The daemon serves a small React dashboard on its loopback port. Run pipedai-orchestrator dashboard to get an authenticated http://127.0.0.1:PORT/?token=… link — the SPA reads the local control token from the URL, then drives the control API (list fused status, build a worker, start/stop/disable/delete) with live updates over a WebSocket. The token gates /api; the app shell itself is static. Dev: npm run dev:web (Vite) against a running daemon.

Operations: rolling forward workers (v3)

The daemon polls pipedai-api's /api/v1/releases/latest daily and surfaces a "behind latest" badge per row. Click Upgrade on the row → the daemon drains the worker (api-side disable + wait for the in-flight Run to complete, 30-min cap), runs npm install -g @pipedai/worker@<latest>, SIGTERMs the child, respawns at the new binary, and re-enables the worker server-side. Self-upgrade for the orchestrator itself follows the same shape (drain + install + exit; launchd respawns the daemon, ~30s downtime).
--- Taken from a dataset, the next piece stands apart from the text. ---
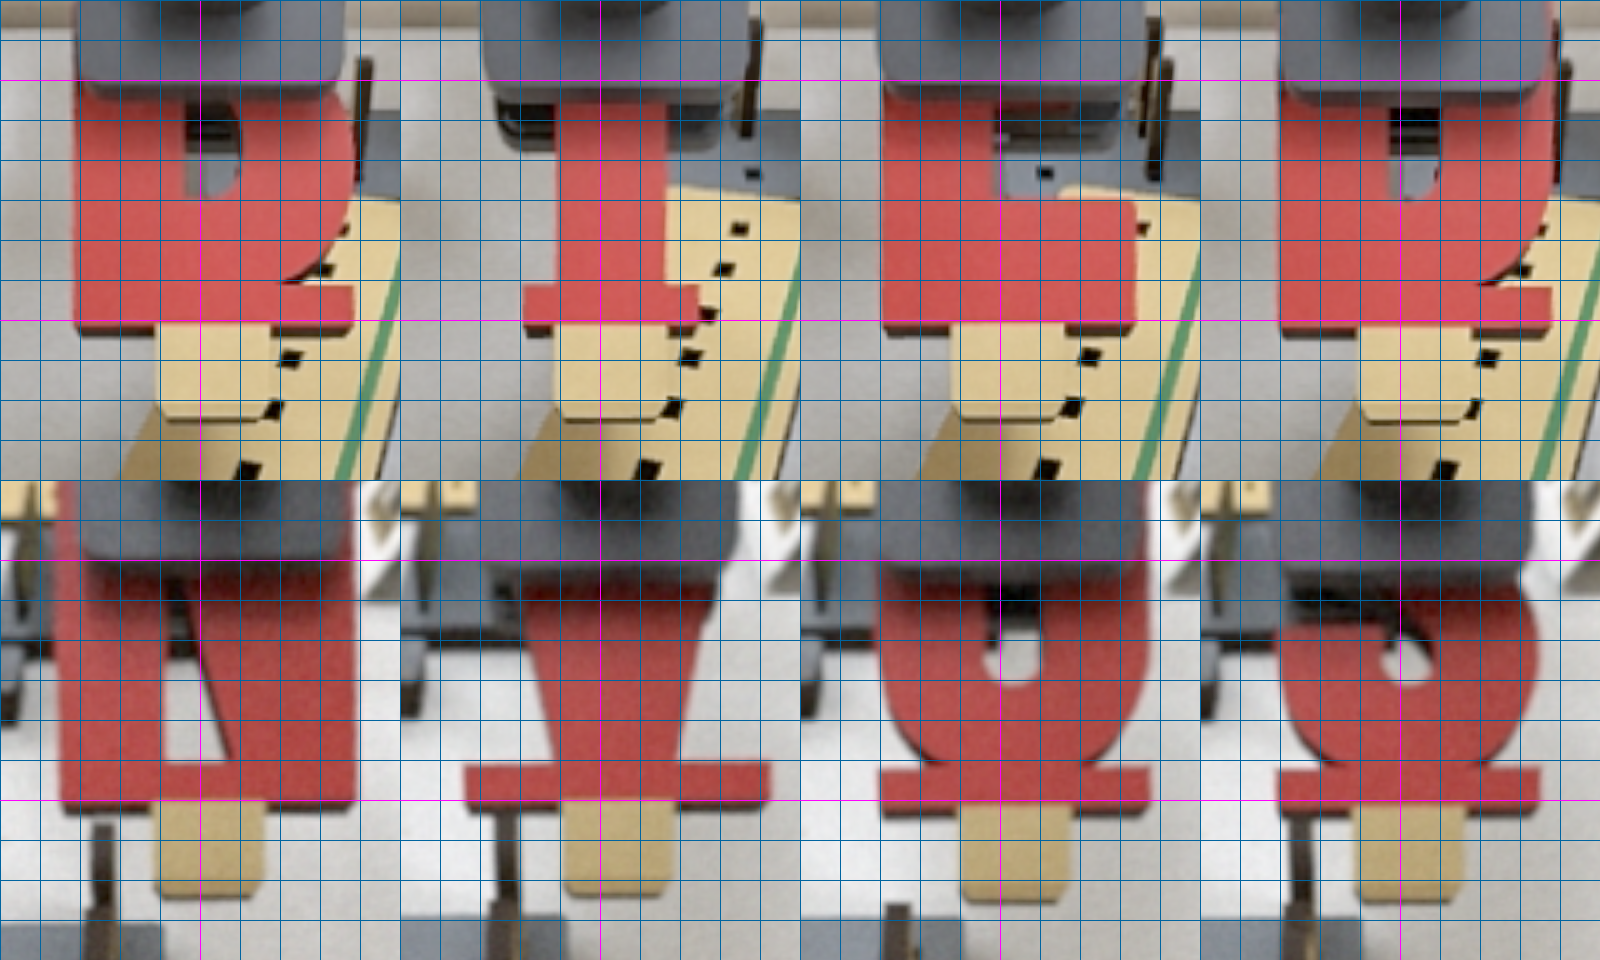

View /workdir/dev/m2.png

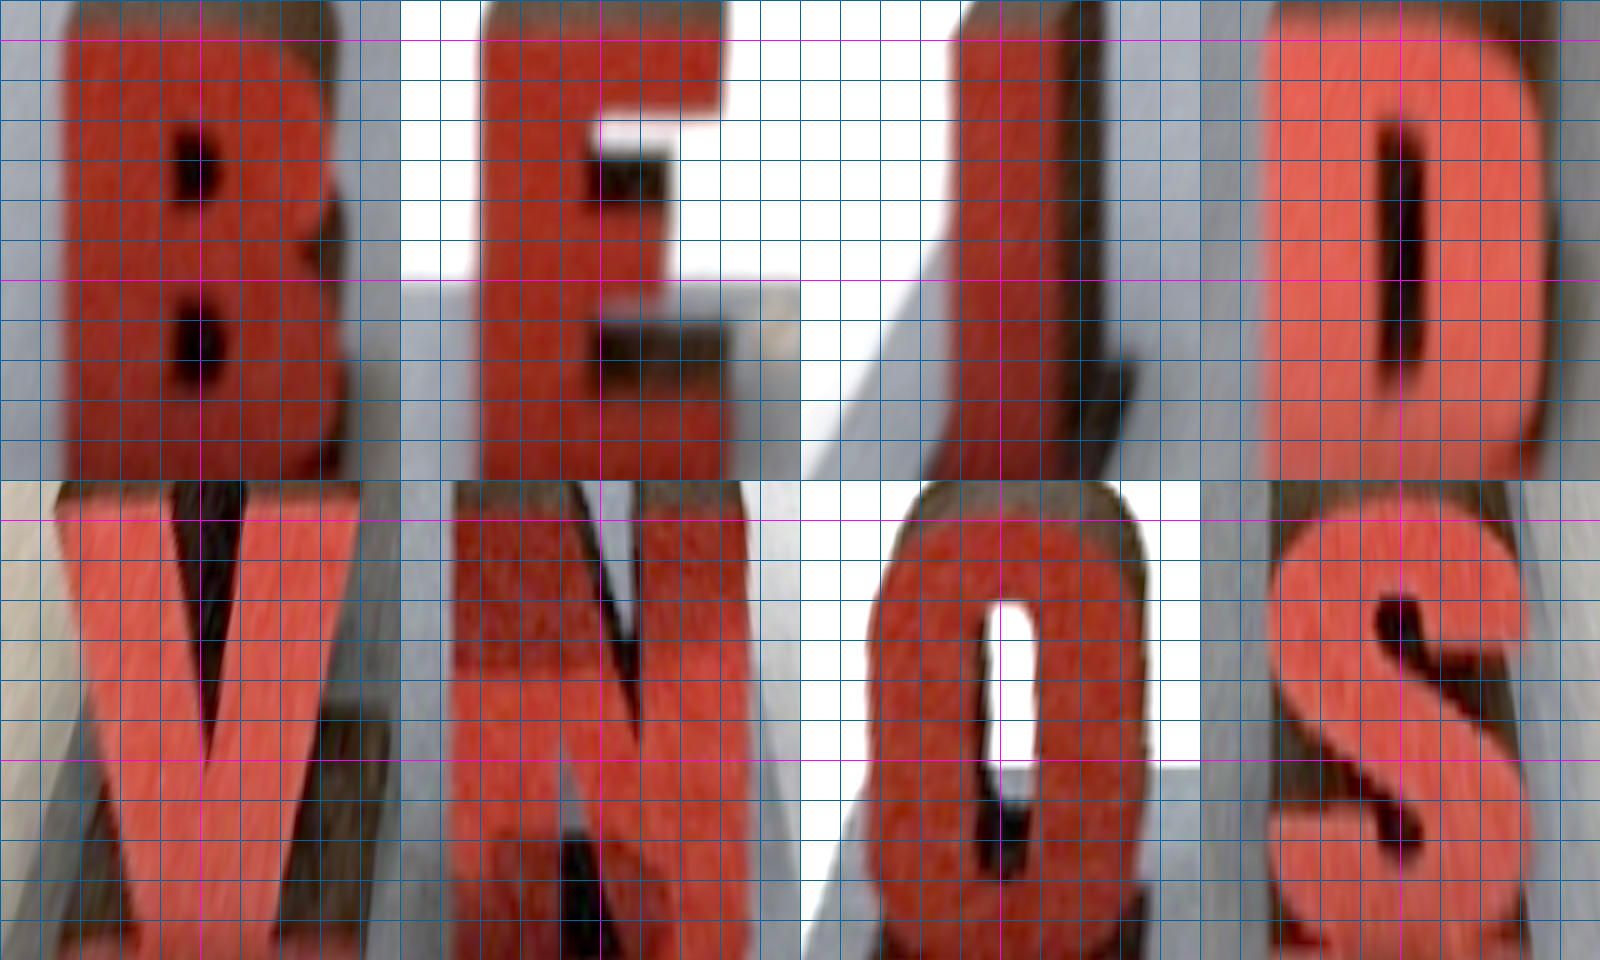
See DEPLOYMENT.md for the full flow + the macOS TCC gotcha that makes npm install -g . from ~/Documents break launchd-supervised workers.

Running as a service

pipedai-orchestrator install renders the right native unit for your OS, writes it, and loads it — one unit that keeps the daemon alive across reboots; the daemon in turn supervises the worker child processes (the hybrid model). Units invoke node by absolute path, so they work in non-interactive service environments without your nvm/Homebrew PATH. Reference unit files live in templates/. Logs go to /tmp/pipedai-orchestrator.{out,err}.log on macOS/Linux; %TEMP%\pipedai-orchestrator.{out,err}.log on Windows.

Windows

connect and install work on Windows in PowerShell or cmd (orchestrator 0.4.2+ — older builds couldn't resolve the .cmd npm shims from spawn). Service install on Windows uses NSSM — install NSSM first (choco install nssm or download from nssm.cc), then run an elevated PowerShell / cmd window so the generated nssm install batch file can register the service. Logs land under %TEMP%\. Per-worker state lives under %USERPROFILE%\.pipedai\orchestrator\.

Stack

  • Node 22 + TypeScript 5.9
  • commander for arg parsing
  • tsup bundles to a single executable dist/cli.js (CJS + ESM)
  • zod for input validation
  • Vitest, ESLint, Prettier
  • mise pins Node 22

Local Setup

  1. Clone all four pipedai repos as siblings (pipedai-api, pipedai-website, pipedai-worker, pipedai-orchestrator) under one parent directory.

  2. Install mise (or install Node 22 directly):

    brew install mise
    mise install        # picks up mise.toml -> node@22
  3. Install dependencies and build:

    npm install
    npm run build       # emits dist/cli.js with #!/usr/bin/env node shebang
  4. Run it:

    npm run dev -- version      # via tsx, no build
    # or, after building:
    node dist/cli.js version

Scripts

| Script | What it does | |---|---| | npm run build | Bundle src/cli.ts to dist/ (CJS + ESM) via tsup | | npm run dev | Run the CLI from source via tsx | | npm run type-check | tsc --noEmit | | npm run lint | ESLint over .ts | | npm run format | Prettier write | | npm test | Vitest run |

Relationship to the other repos

  • pipedai-worker — the runtime the orchestrator supervises. The daemon shells out to its register and run commands.
  • pipedai-api — source of truth for worker status, run assignment, and the lifecycle endpoints (disable / deregister) the orchestrator calls.
  • pipedai-website — the hosted dashboard; the orchestrator's UI is a separate, local, single-host control plane.